If student j is removed later than i and i desires j’s assignment s, then at the step that i is removed, in the algorithm, s would have been removed from \(P_{j}\) if \(a_{j}^{s}<a_{i}^{s}-\varepsilon \). Therefore, j cannot violate i’s priority by more than \(\varepsilon \). As a result, the matching produced by \(\varepsilon \)-EADAM is \(\varepsilon \)-stable.

Next, we show that any matching \(\mu \) that Pareto dominates \(\alpha \) must not be \(\varepsilon \)-stable. Since \(\alpha \) weakly Pareto dominates all \(\alpha _{k}\)’s, we know that \(\mu \) Pareto dominates all \(\alpha _{k}\)’s. For each \(k\ge 0\), let \(UD_{k}\subset I\) denote the set of students matched with under demanded schools at the round-k DA matching \(DA(P^{k},\succ )\). Since \(\mu \) Pareto dominates the round-0 outcome \(\alpha _{0}\), for all \(i\in UD_{0} \), \(\mu (i)=\alpha _{0}(i)\).

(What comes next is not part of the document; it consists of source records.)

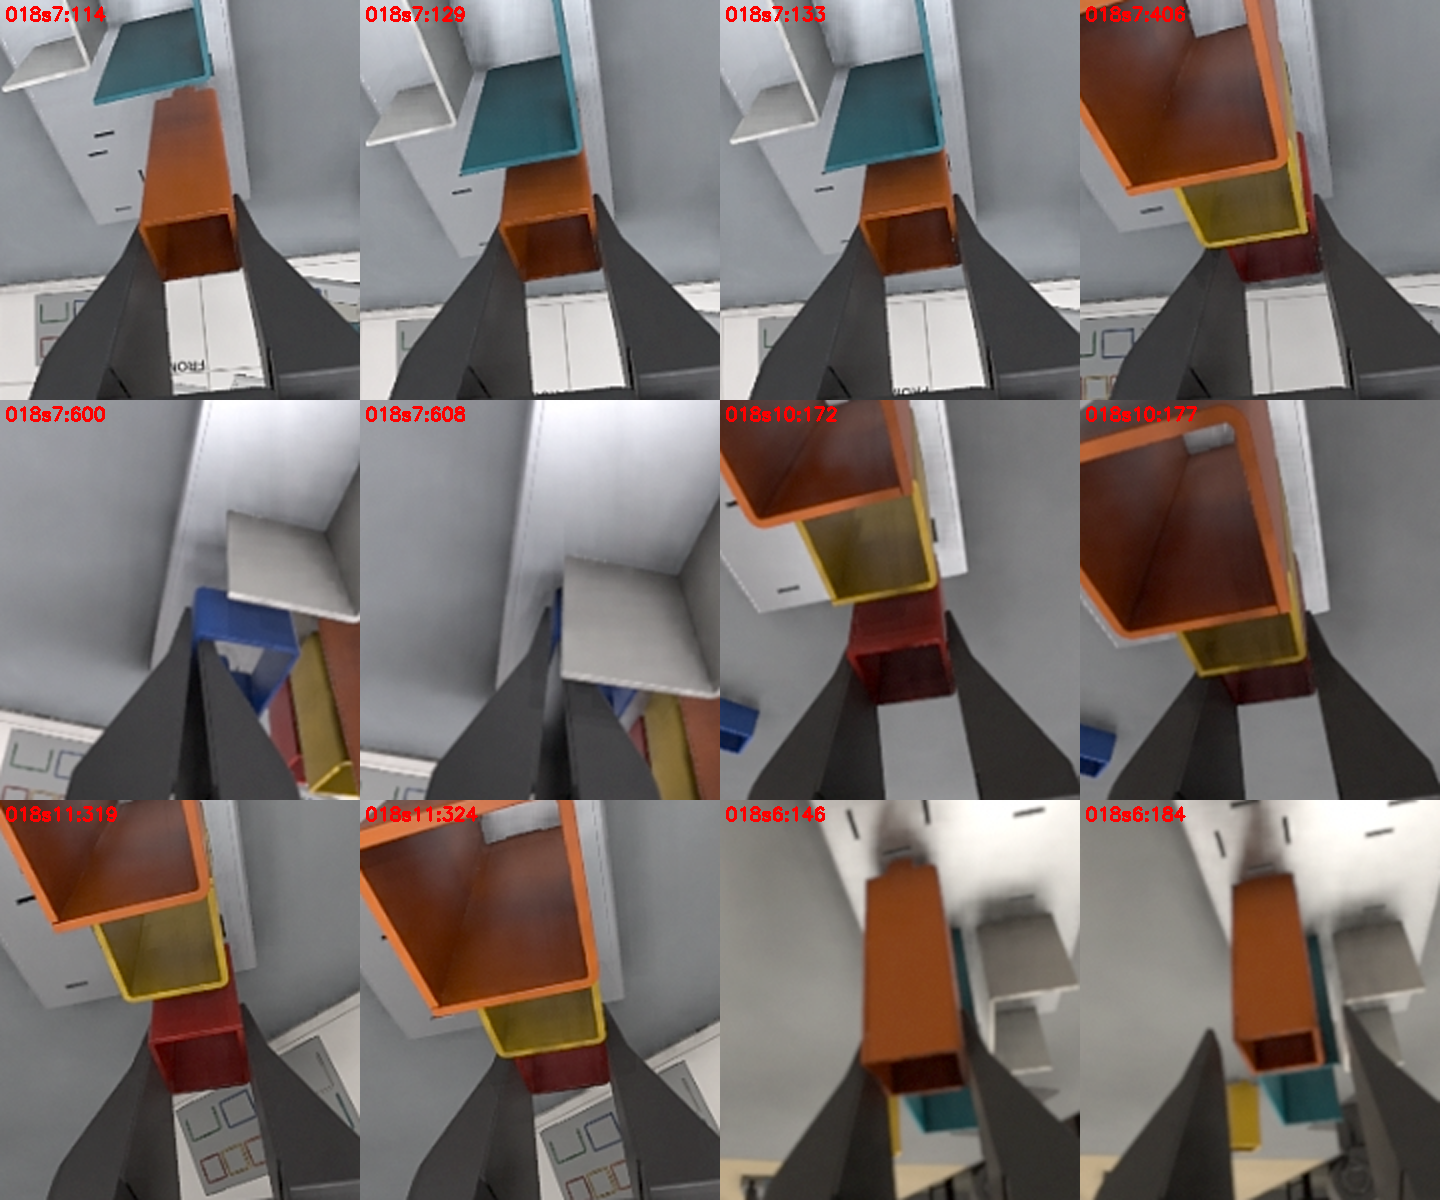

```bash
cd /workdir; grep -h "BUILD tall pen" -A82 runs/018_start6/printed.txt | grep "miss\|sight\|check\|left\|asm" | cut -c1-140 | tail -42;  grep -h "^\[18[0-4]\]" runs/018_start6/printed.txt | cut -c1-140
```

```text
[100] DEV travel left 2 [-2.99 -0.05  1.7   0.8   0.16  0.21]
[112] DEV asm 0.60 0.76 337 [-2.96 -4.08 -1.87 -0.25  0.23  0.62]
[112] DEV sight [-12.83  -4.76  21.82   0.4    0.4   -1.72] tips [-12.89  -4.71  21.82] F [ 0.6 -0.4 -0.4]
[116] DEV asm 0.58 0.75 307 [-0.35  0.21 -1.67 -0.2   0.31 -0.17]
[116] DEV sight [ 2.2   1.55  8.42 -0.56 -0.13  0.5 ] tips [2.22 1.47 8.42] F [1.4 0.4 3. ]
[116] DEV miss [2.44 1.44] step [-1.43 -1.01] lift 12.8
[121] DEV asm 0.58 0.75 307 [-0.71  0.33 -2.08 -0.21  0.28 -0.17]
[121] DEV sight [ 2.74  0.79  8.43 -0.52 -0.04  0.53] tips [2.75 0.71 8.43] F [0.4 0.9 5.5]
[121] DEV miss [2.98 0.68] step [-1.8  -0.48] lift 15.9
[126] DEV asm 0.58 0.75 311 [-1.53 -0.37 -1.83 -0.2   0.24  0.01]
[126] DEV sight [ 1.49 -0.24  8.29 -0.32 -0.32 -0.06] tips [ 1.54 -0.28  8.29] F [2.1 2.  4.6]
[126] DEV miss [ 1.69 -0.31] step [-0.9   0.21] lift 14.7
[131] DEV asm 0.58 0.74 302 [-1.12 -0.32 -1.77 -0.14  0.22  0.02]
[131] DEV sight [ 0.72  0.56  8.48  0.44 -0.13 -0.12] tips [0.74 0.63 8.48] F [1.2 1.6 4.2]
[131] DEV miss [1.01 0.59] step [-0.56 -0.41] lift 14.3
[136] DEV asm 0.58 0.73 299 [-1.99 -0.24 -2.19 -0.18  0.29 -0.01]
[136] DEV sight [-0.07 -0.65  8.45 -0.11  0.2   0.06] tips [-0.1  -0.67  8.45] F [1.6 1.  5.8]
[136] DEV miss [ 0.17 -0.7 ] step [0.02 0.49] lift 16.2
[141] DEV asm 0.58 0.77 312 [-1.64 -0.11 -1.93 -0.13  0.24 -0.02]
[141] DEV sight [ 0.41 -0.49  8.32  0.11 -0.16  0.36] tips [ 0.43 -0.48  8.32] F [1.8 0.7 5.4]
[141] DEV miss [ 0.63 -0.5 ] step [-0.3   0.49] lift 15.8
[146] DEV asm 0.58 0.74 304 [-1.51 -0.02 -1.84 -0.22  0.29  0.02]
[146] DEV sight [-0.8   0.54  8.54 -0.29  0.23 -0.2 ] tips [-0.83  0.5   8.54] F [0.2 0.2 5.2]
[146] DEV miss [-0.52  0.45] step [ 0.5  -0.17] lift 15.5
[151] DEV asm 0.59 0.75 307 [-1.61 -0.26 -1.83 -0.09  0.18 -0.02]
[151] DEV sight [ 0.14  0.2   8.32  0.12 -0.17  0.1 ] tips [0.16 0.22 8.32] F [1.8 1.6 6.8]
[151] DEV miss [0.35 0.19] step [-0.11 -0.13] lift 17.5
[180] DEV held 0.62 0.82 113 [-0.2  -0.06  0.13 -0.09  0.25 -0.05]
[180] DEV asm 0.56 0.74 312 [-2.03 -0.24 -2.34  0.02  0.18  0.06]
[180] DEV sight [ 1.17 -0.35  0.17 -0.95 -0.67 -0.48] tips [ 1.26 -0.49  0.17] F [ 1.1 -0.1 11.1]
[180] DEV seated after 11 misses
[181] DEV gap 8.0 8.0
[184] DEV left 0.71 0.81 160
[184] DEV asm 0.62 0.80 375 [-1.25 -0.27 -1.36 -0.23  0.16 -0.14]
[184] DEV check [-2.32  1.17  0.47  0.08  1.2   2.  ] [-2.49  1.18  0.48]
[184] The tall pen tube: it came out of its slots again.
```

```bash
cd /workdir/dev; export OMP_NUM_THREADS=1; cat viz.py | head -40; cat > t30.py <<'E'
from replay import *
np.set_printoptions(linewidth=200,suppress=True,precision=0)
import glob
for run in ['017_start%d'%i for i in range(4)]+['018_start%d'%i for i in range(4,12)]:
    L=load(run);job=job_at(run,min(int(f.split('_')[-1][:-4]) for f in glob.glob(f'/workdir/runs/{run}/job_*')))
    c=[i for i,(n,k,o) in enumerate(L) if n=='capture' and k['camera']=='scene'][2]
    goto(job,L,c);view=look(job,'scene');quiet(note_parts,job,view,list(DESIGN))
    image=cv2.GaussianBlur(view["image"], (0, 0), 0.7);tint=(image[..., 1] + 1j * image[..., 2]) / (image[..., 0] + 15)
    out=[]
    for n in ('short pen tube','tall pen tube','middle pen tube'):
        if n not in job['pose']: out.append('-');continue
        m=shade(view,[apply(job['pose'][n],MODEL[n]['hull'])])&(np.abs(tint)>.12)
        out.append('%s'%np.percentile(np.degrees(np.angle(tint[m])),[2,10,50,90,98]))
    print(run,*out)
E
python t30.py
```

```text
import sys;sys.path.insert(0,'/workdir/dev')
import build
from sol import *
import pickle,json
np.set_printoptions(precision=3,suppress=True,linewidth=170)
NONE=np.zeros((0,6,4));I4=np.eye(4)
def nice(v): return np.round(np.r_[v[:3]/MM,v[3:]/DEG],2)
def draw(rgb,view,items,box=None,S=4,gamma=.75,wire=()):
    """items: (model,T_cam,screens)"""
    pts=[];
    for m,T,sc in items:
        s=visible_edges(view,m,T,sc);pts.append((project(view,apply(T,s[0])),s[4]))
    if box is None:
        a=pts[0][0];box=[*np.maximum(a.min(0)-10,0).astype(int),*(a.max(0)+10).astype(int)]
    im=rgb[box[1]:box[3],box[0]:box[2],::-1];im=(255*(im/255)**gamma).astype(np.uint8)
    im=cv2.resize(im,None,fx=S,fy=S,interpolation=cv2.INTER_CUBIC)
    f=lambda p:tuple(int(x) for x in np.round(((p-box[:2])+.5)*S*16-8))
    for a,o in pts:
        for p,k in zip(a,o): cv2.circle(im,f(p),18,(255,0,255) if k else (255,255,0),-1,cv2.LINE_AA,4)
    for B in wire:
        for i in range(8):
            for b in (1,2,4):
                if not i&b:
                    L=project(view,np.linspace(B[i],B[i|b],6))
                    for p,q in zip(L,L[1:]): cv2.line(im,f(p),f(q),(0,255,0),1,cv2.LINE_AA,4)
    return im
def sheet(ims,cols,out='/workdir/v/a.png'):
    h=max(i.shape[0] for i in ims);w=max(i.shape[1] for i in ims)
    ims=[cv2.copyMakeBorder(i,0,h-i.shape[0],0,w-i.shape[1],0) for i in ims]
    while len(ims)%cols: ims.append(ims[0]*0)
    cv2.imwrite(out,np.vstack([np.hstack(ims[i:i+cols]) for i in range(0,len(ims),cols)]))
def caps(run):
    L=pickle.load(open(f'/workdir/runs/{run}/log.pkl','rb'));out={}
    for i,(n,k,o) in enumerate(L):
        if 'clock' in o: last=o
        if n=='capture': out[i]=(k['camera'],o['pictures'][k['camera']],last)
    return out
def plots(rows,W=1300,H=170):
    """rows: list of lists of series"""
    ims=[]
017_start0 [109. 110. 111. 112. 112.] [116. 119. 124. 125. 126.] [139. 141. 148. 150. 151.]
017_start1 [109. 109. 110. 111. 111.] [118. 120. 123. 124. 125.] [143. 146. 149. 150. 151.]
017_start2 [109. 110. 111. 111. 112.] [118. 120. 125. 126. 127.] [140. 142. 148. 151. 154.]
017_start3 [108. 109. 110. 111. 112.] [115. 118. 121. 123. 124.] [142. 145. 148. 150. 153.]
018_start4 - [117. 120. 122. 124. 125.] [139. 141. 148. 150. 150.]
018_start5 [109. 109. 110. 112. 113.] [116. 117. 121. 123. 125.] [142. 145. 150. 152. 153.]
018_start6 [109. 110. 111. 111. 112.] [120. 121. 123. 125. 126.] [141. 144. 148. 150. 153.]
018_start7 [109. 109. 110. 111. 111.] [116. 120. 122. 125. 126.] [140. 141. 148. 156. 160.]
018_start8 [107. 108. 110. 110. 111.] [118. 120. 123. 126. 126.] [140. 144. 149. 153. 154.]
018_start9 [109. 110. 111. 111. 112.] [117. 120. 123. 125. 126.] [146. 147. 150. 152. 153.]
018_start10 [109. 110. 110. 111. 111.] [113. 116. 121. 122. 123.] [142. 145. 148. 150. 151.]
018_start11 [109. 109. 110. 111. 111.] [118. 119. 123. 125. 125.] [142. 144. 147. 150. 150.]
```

We use the following lemma to carry out induction.

Lemma 2

Let \(\mu \) be an \(\varepsilon \)-stable matching. Consider any round-k, \(k\ge 1\), of the \(\varepsilon \)-EADAM. Suppose we already know that for each \(0\le l\le k-1\), \(\mu \) Pareto dominates \(\alpha _{l}\) implies that for all \(i\in UD_{l},\mu (i)=\alpha _{l}(i)\). Then \(\mu \) Pareto dominates \(\alpha _{k}\) implies that for all \(i\in UD_{k},\mu (i)=\alpha _{k}(i)\).

Proof

Suppose for some \(i\in UD_{k}\), \(\mu (i)P_{i}\alpha _{k}(i)\). Since \(\mu \) Pareto dominates \(\alpha _{k}\) under P, \(\mu \) also Pareto dominates \(\alpha _{l}\) for each \(0\le l\le k-1\) due to Lemma 1. By the assumption of the lemma, \(\mu (i)=\alpha _{l}(i)\), for each \(i\in UD_{l}\) and each \(0\le l\le k-1\). Therefore, \(\mu \) Pareto dominates \(\alpha _{k}\) implies that for students who remain after removal in round-k, \(\mu \) Pareto dominates \(DA(P^{k},\succ )\) under P. So either \(\mu \) also Pareto dominates \(DA(P^{k},\succ )\) under \(P^{k}\) or for some \(i^{\prime }\) who remains in round-k, \(\mu (i^{\prime })\) is removed from \(P_{i^{\prime }}^{k}\) before round-k. In the former case, we know that for all \(i\in UD_{k}\), \(\mu (i)=DA(P^{k},\succ )(i)=\alpha _{k}(i)\). This contradicts with the assumption that \(\mu (i)P_{i}\alpha _{k}(i)\) for some \(i\in UD_{k}\). In the latter case, \(\mu \) matches some student who remains after removal in round-k with a school removed in the earlier modifications of her preference. Again by definition of the algorithm, \(\mu \) is not \(\varepsilon \)-stable. We have a contradiction. \(\square \)

Since the case of \(k=1\) holds, by induction (due to lemma 2), for each \(k\ge 1\), if \(\mu \) Pareto dominates \(\alpha _{k}\) and is \(\varepsilon \)-stable (under the original preference profile P), then \(i\in UD_{k}\) implies \(\mu (i)=\alpha _{k}(i)\).

We now prove the theorem. Suppose there exists a matching \(\mu \) that Pareto dominates \(\alpha \) and is \(\varepsilon \)-stable. Let round-K be the last round of the \(\varepsilon \)-EADAM, which produces the eventual outcome \(\alpha =\alpha _{K}\). Since \(\mu \) Pareto dominates \(\alpha \), it Pareto dominates \(\alpha _{0},\ldots ,\alpha _{K}\). Since \(\mu \) is \(\varepsilon \)-stable, due to Lemma 2, for each \(0\le k\le K\), if \(i\in UD_{k}\), then \(\mu (i)=\alpha _{k}(i)\). That is, at matching \(\mu \), each student \(i\in I\) is matched with the seat she is removed together with. Therefore, \(\mu =\alpha \). We have a contradiction.